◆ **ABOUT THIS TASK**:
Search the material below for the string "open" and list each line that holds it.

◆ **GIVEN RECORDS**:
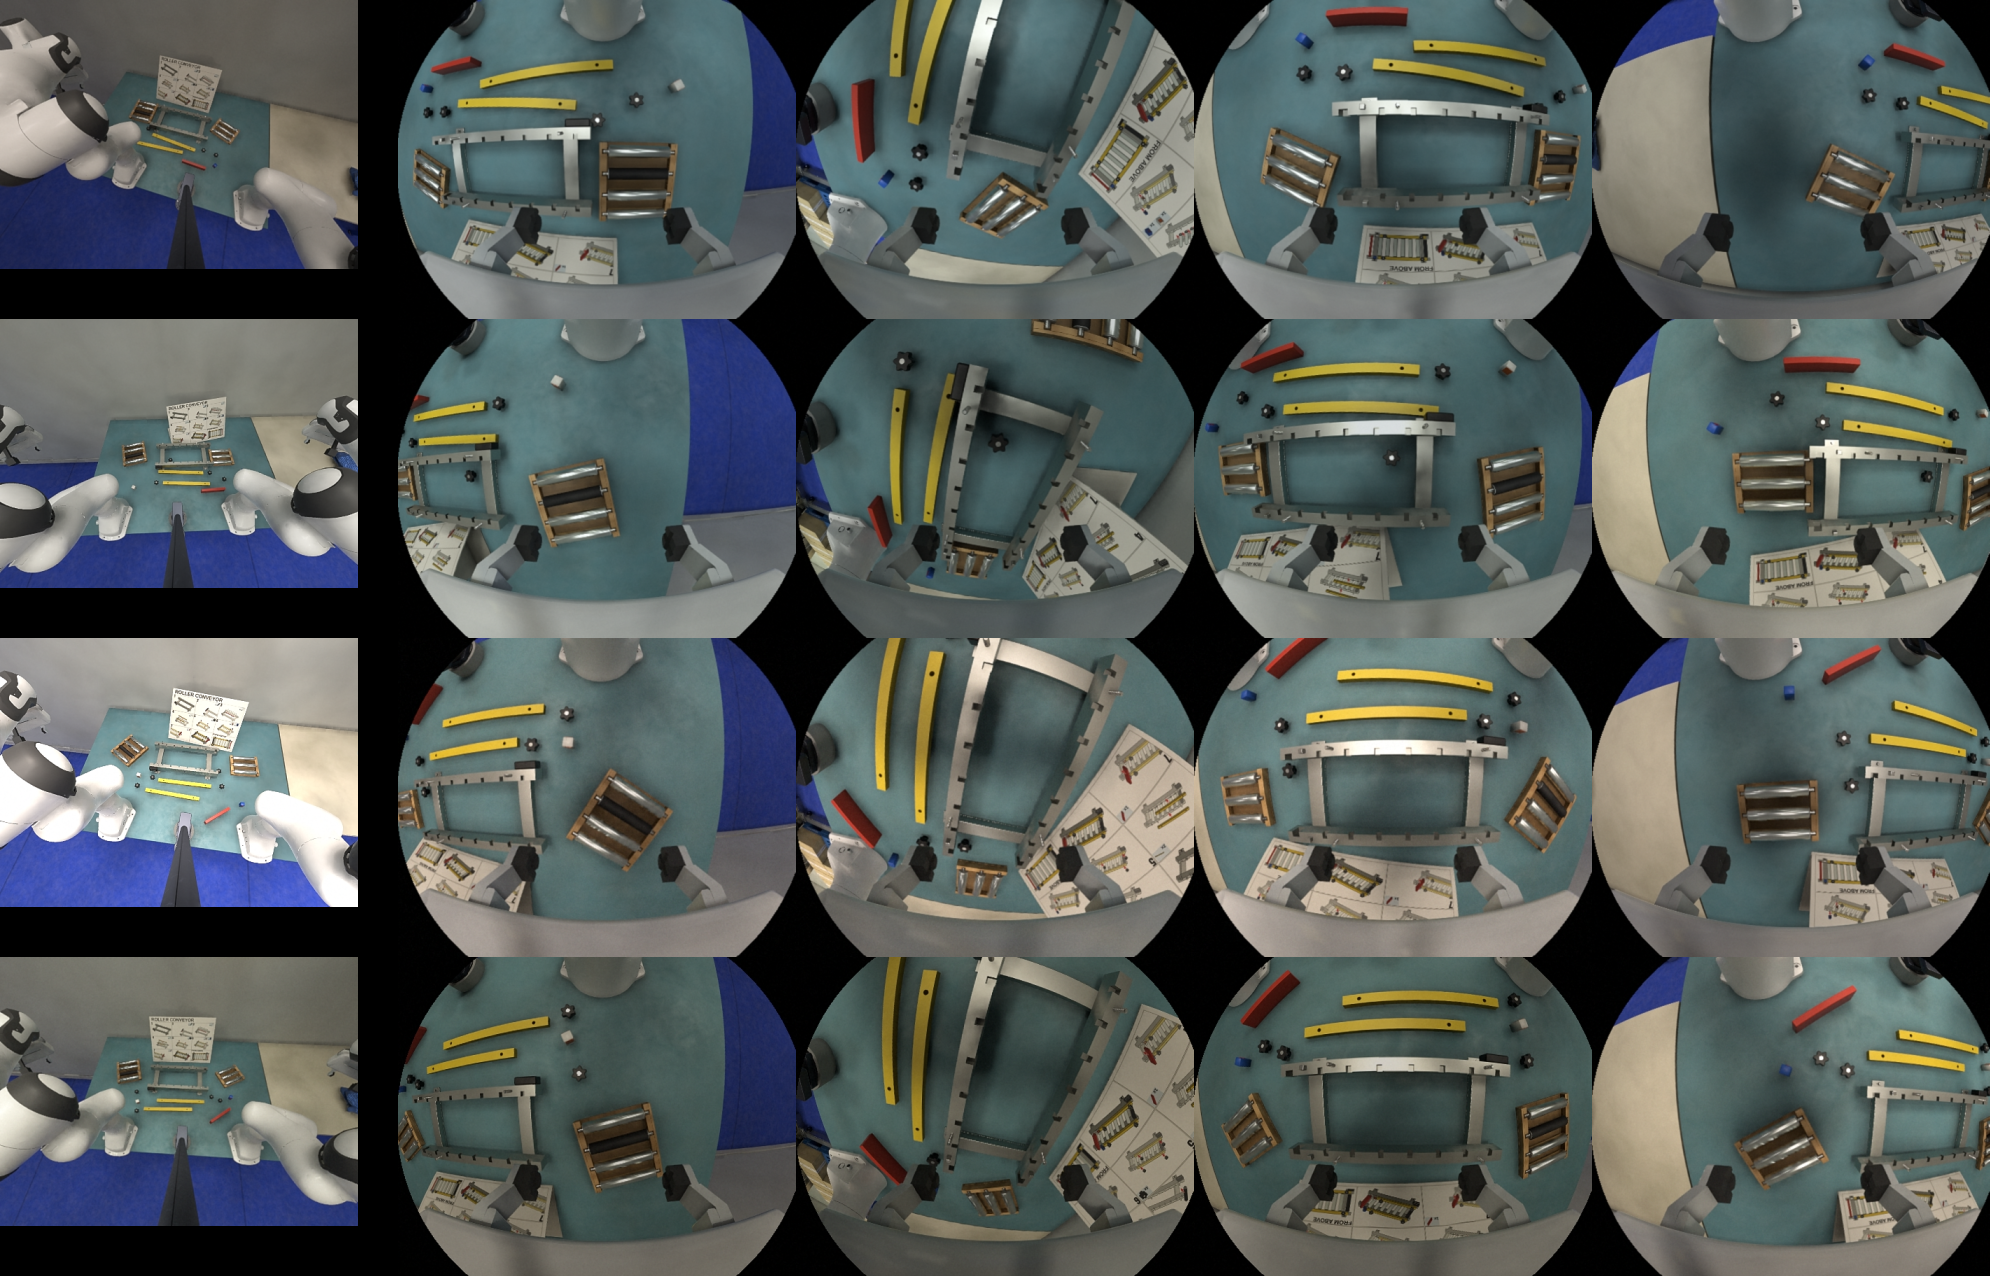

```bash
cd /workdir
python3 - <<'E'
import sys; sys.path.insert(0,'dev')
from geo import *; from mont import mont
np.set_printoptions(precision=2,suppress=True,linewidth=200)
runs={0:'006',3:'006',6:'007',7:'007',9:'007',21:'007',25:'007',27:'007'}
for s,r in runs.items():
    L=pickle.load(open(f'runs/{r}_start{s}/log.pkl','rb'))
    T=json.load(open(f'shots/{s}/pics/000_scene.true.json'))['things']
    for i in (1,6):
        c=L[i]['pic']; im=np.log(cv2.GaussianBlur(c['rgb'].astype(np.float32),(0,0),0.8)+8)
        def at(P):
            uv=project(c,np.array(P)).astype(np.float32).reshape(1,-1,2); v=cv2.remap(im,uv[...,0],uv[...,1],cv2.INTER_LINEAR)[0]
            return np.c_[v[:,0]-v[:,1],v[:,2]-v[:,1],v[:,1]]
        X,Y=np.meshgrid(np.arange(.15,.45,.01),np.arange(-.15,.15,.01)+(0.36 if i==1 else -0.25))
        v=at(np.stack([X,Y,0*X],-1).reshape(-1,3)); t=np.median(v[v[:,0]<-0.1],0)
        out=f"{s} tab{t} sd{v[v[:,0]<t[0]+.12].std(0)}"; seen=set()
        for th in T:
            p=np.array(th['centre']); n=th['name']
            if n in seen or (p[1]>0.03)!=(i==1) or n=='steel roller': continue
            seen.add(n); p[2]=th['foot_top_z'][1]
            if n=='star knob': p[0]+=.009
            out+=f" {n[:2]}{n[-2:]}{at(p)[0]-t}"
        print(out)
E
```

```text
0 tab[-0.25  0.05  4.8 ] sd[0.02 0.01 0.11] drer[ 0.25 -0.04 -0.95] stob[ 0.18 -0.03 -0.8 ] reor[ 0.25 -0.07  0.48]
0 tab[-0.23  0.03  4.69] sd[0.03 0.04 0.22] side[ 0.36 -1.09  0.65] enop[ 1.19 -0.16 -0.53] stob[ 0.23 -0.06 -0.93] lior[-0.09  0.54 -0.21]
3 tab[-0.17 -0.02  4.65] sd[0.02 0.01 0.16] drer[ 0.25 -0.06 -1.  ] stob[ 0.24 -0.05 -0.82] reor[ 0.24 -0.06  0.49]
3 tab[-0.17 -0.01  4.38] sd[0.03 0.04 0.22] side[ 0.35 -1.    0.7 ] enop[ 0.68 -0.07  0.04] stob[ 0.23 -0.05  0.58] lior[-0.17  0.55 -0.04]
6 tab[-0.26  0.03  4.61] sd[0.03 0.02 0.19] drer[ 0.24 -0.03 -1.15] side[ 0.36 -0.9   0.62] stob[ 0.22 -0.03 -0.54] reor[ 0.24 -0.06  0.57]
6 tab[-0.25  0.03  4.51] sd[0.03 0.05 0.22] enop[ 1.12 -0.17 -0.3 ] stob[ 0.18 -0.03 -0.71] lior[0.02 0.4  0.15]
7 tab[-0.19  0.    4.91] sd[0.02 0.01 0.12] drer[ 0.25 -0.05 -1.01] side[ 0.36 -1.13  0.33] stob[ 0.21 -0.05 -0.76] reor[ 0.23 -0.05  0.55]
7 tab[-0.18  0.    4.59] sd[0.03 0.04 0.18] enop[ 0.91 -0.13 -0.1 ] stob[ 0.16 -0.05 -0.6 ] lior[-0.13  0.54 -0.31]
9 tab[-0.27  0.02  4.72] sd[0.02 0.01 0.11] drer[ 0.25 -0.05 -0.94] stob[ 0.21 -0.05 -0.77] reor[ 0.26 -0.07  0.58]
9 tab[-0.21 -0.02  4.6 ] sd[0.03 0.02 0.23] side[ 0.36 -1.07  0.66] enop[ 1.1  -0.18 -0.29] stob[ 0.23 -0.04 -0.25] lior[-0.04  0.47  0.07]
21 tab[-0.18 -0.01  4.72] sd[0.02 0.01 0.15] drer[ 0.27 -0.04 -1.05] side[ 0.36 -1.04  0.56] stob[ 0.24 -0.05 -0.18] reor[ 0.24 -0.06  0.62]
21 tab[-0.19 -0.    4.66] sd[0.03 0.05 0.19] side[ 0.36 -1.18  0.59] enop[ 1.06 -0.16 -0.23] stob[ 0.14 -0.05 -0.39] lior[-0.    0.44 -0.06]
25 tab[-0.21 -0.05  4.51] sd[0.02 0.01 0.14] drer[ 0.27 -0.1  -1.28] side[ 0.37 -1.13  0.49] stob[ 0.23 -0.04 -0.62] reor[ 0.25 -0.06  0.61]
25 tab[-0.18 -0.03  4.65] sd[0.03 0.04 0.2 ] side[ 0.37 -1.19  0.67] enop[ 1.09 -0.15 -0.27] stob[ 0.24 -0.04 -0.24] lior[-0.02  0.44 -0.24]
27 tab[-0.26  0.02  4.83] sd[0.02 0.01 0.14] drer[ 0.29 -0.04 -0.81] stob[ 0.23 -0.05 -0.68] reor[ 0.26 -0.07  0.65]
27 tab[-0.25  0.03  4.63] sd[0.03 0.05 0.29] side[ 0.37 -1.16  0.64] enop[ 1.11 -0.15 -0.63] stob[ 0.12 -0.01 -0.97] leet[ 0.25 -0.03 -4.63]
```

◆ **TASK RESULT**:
    L=pickle.load(open(f'runs/{r}_start{s}/log.pkl','rb'))
    T=json.load(open(f'shots/{s}/pics/000_scene.true.json'))['things']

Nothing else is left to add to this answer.